Any planets around B should experience tides from the interaction of B with A. Such a planet would have lunar-like tides even though it would not have a large moon. The same dynamics would also apply to plate tectonics as well as maybe stabilizing the axial tilt of the planet. Thus, a habitable planet around B might even be Earth-like.
that what i do not get about kepler. Why waste our time finding a good planet a 1000 light years away. When the chance is almost 100 % that alpha centauri b have a habitable planet. Every model say the same that the chance is very high that alpha centauri have life somewhere.
It’s hard to read this without being reminded of Brian Aldiss’ Helliconia. There are so many cultural observations in that book that relate to a binary system. It’s fun reading for anyone vaguely interested in habitability in these systems.
Centauri Dream hits the bullseye with this post: Centauri B: A Close Look at the Habitable Zone. As a gambling man I’ll wager this bet the instant a rocky earth-like planet is found circling Centauri B: “Life will find a way.”
Author: Michael Crichton, in his book, Jurassic Park.
Might I add that with this post is launched the spine of Volume Two in human evolution: developing a good relationship with an alien race.
“Little Baby Steps,” the voice of Sagan says in the movie, “Contact”.
James D. Stilwell
Why waste our time finding a good planet a 1000 light years away.
The purpose of Kepler is to pick a region of the sky and to detect all of the planets within that region that can be detected in order to generate statistically meaningful data on the presence and type of planets. Kepler was designed to find any detectable planets within the chosen region of the sky, regardless of the actual distance. This is the only way to derive statistically meaningful data without having to move the probe to search different areas of the sky (which would be more difficult to do).

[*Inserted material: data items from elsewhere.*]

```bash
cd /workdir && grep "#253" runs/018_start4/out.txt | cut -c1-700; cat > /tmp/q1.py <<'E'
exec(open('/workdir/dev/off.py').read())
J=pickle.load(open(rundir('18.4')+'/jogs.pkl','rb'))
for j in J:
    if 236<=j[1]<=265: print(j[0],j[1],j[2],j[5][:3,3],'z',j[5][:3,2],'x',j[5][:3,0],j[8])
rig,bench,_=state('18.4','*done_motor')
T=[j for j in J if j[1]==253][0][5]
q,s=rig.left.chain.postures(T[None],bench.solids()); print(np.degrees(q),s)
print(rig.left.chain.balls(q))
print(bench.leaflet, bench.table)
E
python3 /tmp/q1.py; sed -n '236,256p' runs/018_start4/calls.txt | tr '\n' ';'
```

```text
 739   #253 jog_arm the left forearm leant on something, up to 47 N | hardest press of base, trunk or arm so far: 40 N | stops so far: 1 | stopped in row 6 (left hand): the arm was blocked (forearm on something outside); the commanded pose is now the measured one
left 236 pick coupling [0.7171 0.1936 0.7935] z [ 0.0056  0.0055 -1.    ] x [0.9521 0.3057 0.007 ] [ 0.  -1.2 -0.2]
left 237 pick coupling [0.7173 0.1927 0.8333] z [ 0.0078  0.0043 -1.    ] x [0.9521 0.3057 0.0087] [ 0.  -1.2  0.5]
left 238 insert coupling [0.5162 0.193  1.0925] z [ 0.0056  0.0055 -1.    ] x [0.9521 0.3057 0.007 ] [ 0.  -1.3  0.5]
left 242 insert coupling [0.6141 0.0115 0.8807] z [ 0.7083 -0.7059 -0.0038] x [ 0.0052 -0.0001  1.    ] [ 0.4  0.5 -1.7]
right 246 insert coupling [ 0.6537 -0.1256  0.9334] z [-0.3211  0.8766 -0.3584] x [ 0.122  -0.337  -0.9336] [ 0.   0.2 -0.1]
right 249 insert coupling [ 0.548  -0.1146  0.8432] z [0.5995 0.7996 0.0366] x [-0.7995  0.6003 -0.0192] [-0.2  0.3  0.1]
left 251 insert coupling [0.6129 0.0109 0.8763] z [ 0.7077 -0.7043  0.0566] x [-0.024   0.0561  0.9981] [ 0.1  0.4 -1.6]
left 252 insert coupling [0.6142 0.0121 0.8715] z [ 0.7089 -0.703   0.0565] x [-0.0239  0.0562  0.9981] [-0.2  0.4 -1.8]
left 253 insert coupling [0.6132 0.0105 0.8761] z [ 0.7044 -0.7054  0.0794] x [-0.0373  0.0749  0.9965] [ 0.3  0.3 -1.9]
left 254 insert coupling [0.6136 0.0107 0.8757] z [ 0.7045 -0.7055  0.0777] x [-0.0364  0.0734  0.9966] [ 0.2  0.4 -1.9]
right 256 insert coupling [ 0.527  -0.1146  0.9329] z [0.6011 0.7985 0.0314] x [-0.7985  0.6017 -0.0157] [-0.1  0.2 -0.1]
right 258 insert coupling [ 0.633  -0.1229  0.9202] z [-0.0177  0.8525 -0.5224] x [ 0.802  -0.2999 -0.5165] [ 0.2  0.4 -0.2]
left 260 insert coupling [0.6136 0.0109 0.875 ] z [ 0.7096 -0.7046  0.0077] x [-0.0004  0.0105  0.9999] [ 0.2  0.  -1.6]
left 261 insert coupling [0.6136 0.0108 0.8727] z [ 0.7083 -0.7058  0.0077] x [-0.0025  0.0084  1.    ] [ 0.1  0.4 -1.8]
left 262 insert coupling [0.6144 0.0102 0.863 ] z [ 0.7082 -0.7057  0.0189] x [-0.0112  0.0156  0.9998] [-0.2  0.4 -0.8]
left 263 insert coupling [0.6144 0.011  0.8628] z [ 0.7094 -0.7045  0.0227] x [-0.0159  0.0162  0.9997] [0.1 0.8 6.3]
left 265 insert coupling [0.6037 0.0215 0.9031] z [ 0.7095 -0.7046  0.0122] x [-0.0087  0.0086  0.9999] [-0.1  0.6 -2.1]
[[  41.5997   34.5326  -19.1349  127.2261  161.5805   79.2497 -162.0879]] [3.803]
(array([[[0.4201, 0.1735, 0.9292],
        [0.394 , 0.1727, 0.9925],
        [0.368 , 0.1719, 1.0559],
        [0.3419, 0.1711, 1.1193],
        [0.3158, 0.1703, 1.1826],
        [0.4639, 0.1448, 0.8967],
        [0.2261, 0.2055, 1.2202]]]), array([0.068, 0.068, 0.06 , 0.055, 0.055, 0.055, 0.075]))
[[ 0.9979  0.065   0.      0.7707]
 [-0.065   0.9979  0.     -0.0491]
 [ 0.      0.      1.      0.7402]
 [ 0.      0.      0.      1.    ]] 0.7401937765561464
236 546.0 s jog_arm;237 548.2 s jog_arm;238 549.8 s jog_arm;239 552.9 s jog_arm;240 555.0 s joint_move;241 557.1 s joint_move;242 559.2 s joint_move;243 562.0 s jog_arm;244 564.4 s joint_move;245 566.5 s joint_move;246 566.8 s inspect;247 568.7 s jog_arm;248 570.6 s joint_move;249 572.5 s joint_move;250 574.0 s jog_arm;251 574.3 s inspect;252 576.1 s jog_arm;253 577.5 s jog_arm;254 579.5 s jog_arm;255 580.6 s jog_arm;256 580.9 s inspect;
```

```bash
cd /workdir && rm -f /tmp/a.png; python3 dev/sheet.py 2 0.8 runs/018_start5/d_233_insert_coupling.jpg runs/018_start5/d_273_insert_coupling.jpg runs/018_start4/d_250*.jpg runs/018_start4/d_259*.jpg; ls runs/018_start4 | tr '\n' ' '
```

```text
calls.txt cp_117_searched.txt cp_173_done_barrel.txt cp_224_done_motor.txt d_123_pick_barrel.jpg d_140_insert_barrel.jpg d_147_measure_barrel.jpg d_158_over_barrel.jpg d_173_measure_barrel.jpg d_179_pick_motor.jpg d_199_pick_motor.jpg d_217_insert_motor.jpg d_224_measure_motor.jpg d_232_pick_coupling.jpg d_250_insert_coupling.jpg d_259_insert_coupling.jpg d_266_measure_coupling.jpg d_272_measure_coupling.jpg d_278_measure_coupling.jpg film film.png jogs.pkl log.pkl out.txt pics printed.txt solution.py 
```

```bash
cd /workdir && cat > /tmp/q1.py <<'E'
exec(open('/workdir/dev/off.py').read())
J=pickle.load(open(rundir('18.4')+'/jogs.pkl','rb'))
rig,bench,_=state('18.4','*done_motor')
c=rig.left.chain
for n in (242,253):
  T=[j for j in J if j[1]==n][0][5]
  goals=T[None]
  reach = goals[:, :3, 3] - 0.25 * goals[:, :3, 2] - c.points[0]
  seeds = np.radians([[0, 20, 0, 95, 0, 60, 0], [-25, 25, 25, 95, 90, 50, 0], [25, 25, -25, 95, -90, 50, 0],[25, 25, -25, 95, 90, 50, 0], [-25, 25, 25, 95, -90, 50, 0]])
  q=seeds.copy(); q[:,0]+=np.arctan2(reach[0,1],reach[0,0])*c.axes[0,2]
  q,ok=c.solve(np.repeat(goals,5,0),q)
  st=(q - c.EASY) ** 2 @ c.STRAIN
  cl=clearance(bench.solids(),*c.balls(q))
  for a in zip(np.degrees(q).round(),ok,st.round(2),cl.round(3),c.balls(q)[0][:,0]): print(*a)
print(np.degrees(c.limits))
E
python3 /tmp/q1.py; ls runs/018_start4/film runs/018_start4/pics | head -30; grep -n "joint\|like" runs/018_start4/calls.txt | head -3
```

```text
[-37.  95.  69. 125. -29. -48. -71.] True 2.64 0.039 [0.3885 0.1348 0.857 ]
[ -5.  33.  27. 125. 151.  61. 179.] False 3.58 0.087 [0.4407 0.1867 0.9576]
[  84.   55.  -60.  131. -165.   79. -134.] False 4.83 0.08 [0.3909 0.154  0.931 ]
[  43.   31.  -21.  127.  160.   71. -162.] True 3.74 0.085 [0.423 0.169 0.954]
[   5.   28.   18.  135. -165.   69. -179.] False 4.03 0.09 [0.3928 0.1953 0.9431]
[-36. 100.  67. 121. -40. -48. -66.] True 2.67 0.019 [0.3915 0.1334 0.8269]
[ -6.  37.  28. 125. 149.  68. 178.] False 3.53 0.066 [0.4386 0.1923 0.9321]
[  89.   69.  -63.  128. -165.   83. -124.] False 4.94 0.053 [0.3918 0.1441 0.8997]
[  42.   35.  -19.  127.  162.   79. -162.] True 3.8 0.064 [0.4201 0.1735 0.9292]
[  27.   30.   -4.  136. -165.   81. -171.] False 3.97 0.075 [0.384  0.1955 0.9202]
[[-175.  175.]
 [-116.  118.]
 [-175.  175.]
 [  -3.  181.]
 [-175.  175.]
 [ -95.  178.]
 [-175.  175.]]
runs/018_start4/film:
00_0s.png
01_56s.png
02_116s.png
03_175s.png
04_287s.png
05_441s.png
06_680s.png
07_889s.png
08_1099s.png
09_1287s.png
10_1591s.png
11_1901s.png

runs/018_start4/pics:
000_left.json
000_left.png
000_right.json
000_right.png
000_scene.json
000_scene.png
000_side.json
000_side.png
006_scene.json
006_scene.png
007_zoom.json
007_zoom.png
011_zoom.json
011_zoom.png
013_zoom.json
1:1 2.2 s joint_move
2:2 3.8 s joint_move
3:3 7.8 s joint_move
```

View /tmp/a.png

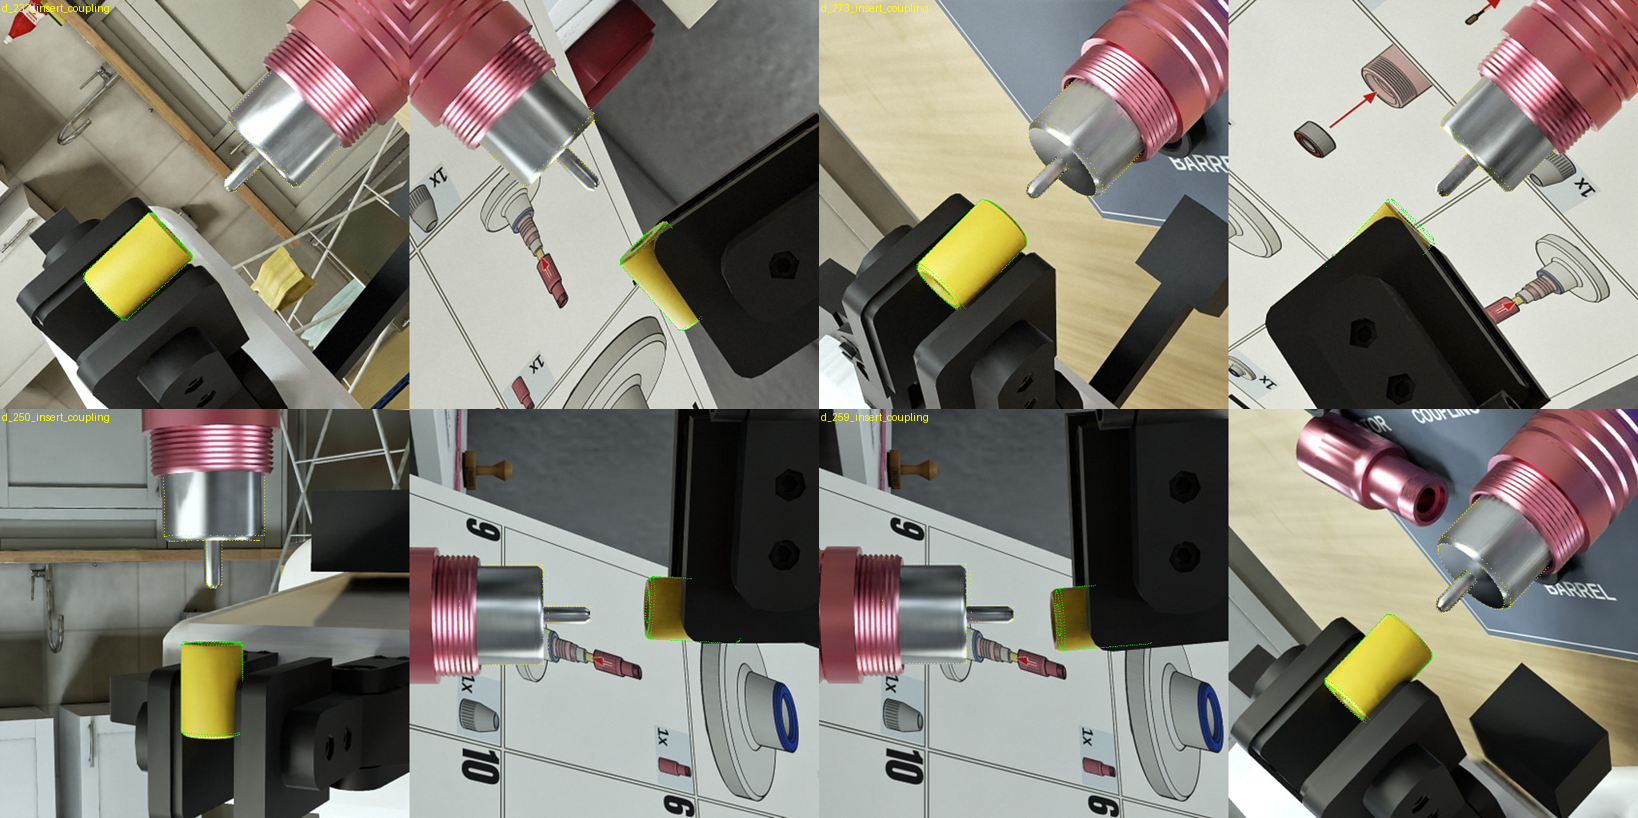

Kepler will tell us what percentage of FGK stars have planets and the size and orbits of those planets. This data can be used to extrapolate how many Earth-sized planets lie within 30 lyrs of us.
re henk’s comment above, Abelard Lindsey got to it before I could, and I certainly agree with what he has to say. Kepler is indeed about giving us a statistical perspective on the exoplanet population. It will be up to subsequent missions to target nearby stars. One such mission concept was TESS:
https://centauri-dreams.org/?p=1788
There will be others.
A habitable planet around the nearest star would be like the cosmic gods smiling upon us.
If there is such a planet in that binary system, I’m sure the interactions of the two stars on the climate and exobiology of that world will be thoroughly fascinating. On earth, there are all kinds of complex adaptations made by organisms, such as built-in magnetic sense (magnetoception) as a biological compass. An exotic habitat would have a chain of evolution that we can only speculate on.
You find the planets your detection methods are able to find, which may not necessarily be the most representative examples of the overall planet population, and they may not be the planets henk wants to find.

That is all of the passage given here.